当然トラウマを経験した人は、経験していない人よりもストレスに対して過敏であるという研究結果もあります。




【トラウマ経験がある人の陥りやすい状態】


・ 他の人にとって何でもないことが、本人には重大なことに感じられる。人と違う自分が可笑しいと罪悪感を持つ。

・ パニックや激しい怒り、キレる、恐れや不安など、心身共に強い反応を示す。

・ 危険を回避する脳内のシステムが常に厳重警戒レベルにセットされている。


  人間なら誰しもが注意しておくとよい事

トラウマを経験したほとんどの人が


「そんなたいしたことではなかった

私は強いから大丈夫だ」


と言います。


このように過小評価することもPTSDの症状のひとつです。


人は自分の問題に気づかないで他人事と感じていることの方がほとんどです。


ですから注意してチェックしておく事として、自分で想像できる事や頭で考えつく事を当てにしない事が大切です。頭の中で考えつく事より大切なのは…


体の反応を

信頼する事です。


あなたの心と頭は多少の無理も平気で誤魔化してしまいますが、体は誤魔化せないのです。




【体からのストレスサイン】


不眠、全身倦怠感、暴飲暴食、動悸、発汗、めまい、呼吸困難、喉のつまり、手の震え、胸の違和感、胃痛、便秘、下痢、肩こり、腰痛、頭痛、目の奥の痛み、顔面のひきつけ、女性ならPMS


などです。これら体からのサインがあったら、平気なようでも実はキャパ越えして頑張っているのかもしれないな、と立ち止まって体を休めたりしてみる事や、あなたの胸のうちを吐き出し聞いて寄り添ってくれる人に頼ることをオススメします。


また、こんな時代だからこそ、些細な事でも、たとえ多和いない事でも人と話ができると、それは他人であっても救われる事はあります。

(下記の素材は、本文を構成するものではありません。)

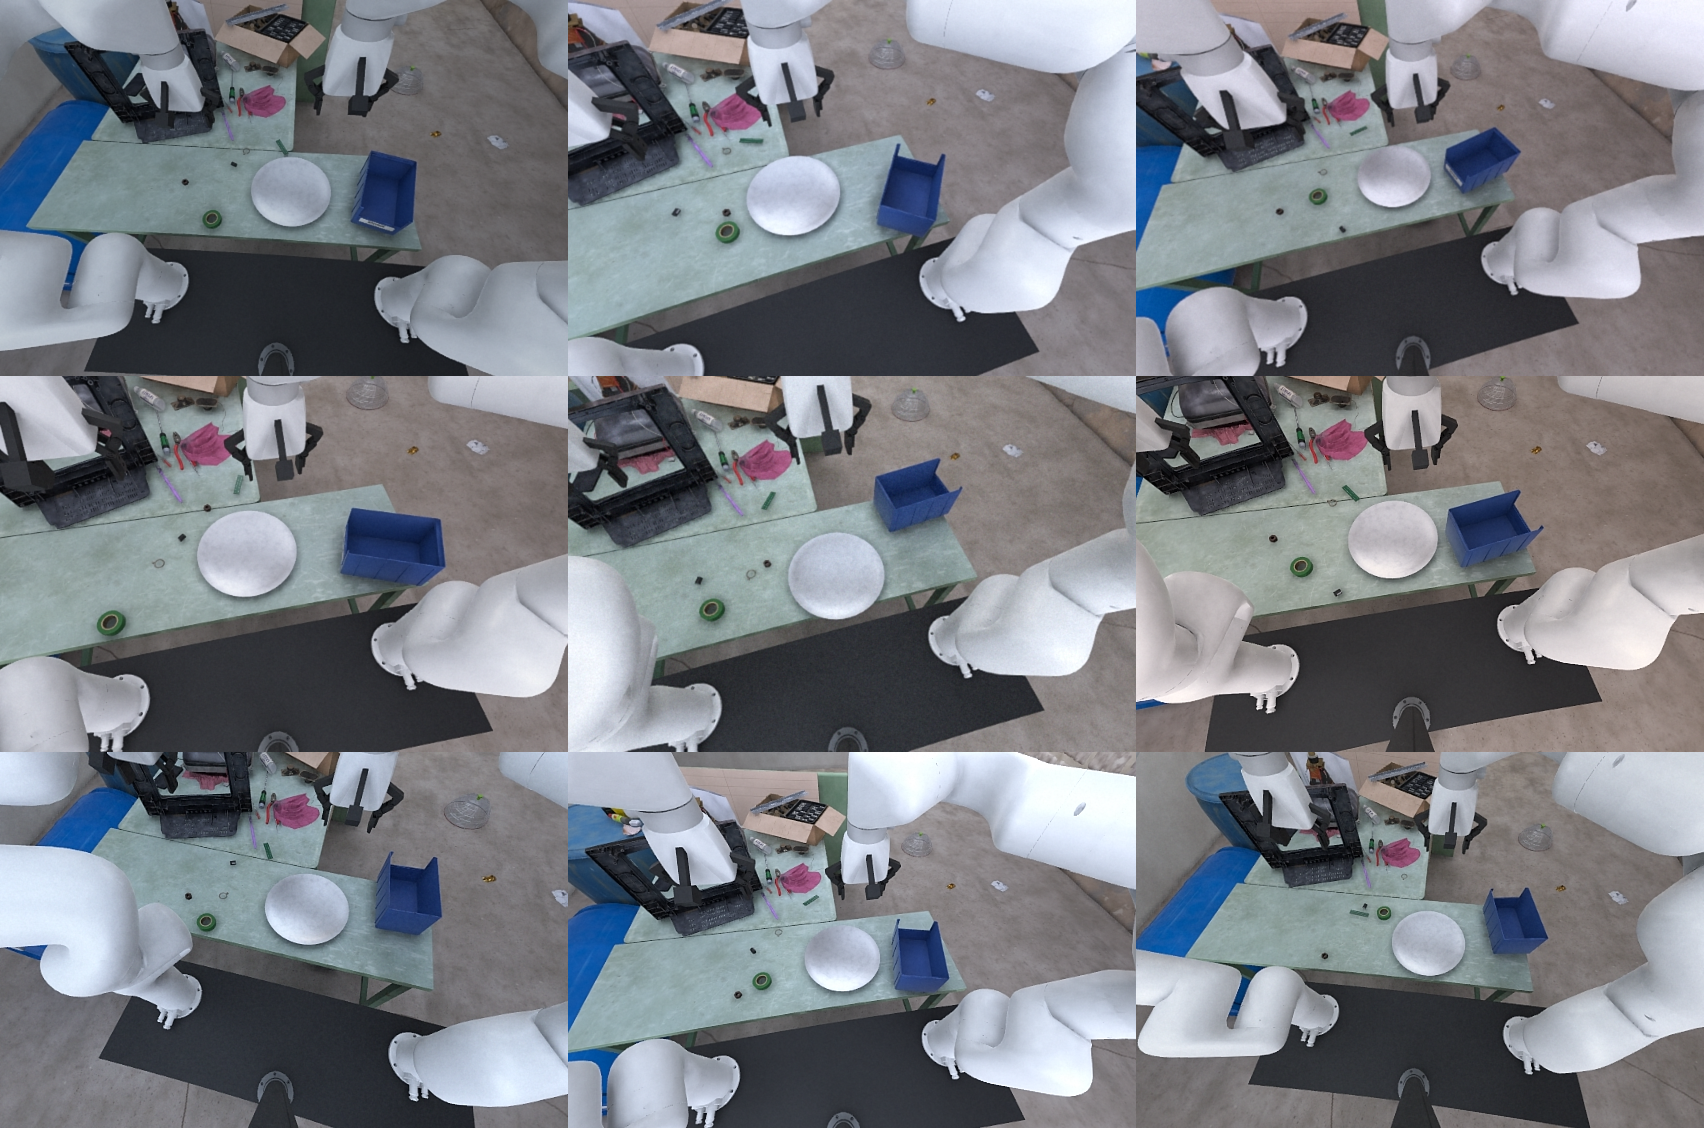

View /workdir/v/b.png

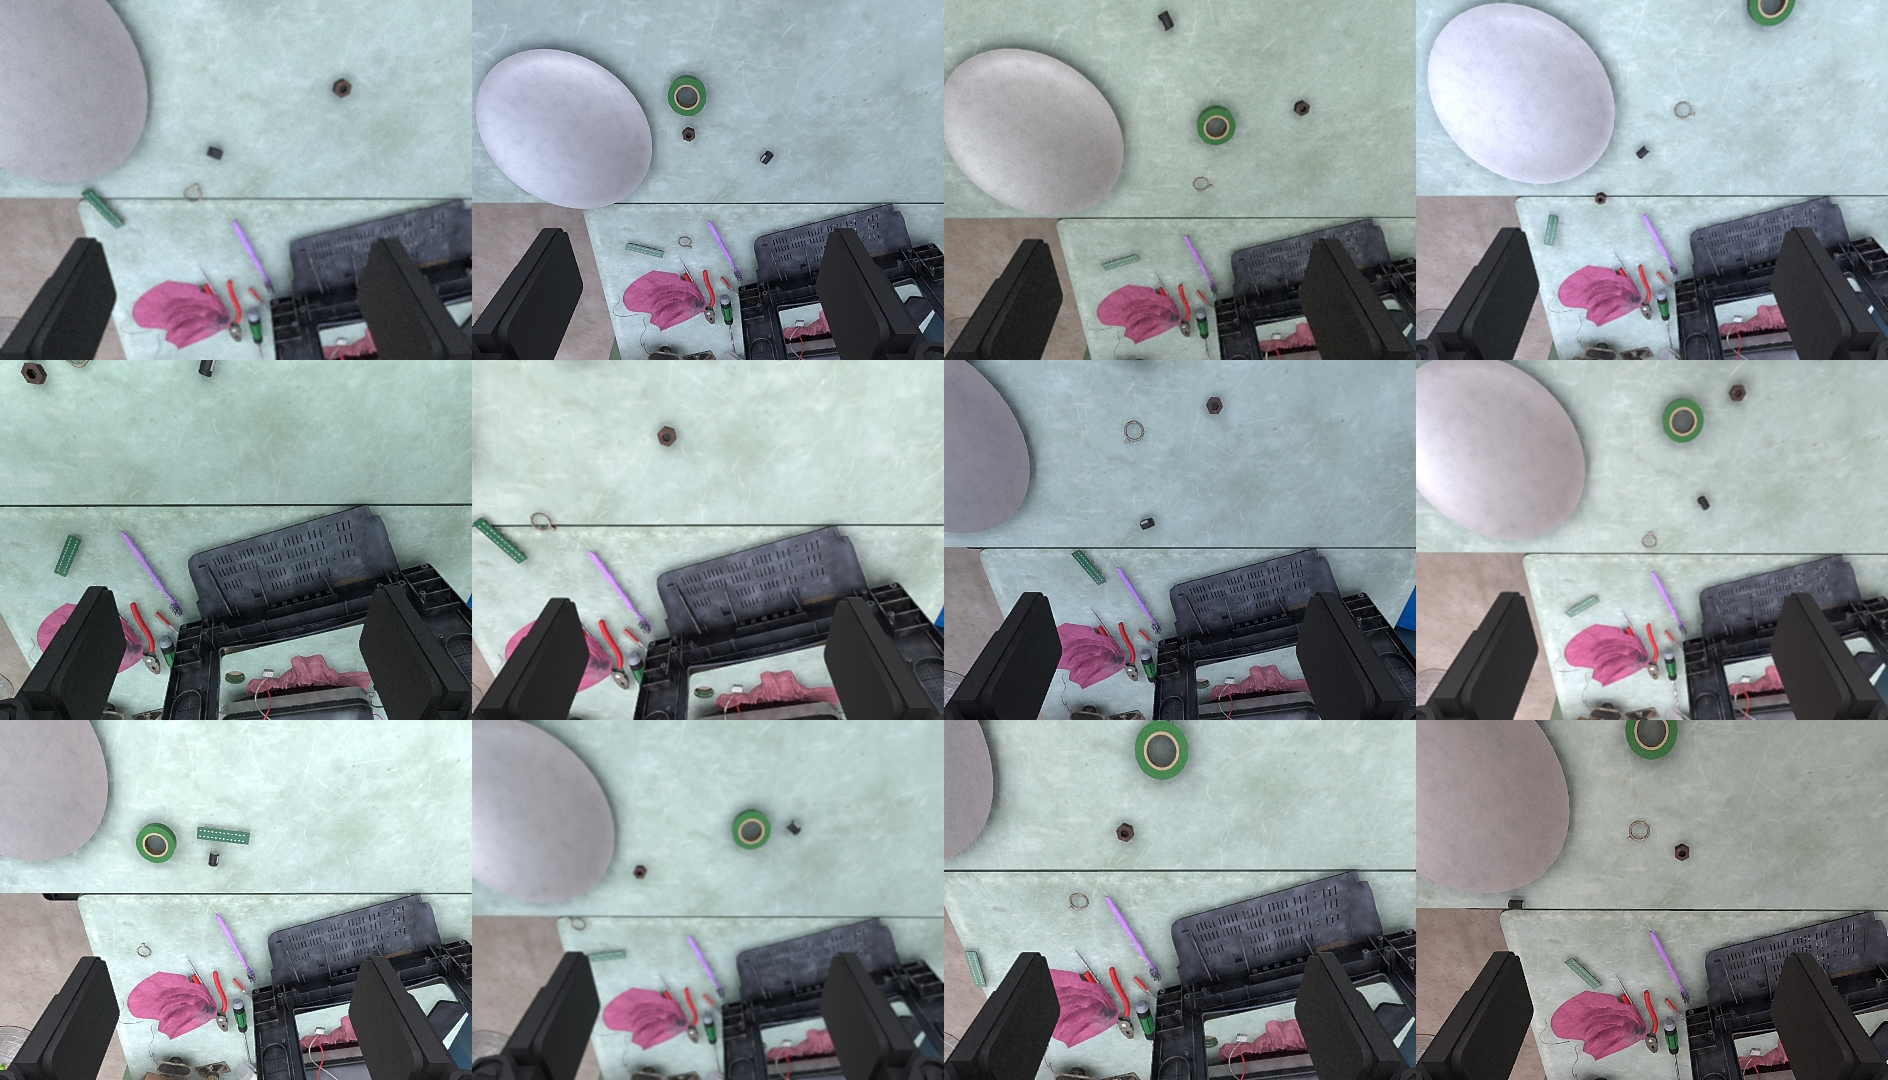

信号待ちですれ違うだけの人とでさえ、目が合って微笑むと微笑み返されたり、近所のスーパーやコンビニのレジでアナタから定員さんに「たかが、ありがとう」を伝えるだけで、殺伐として働いていた定員さんの1日はかけがえのない贈りものになる事もあります。


優しい人ほど自分を後回しにしたり
譲ったり我慢したりして
心や頭は平気で本心を偽ってしまいます。

けれども体は正直です。
自分ではなかなかコントロール出来ないところだからこそ、無理をしたらそのツケや代償は必ず後で払う事になります。

頭ではもうちょっと頑張れる、大丈夫!
そう思っても「体の反応や体からのサインを優先的にチェックして」セルフケアしましょう。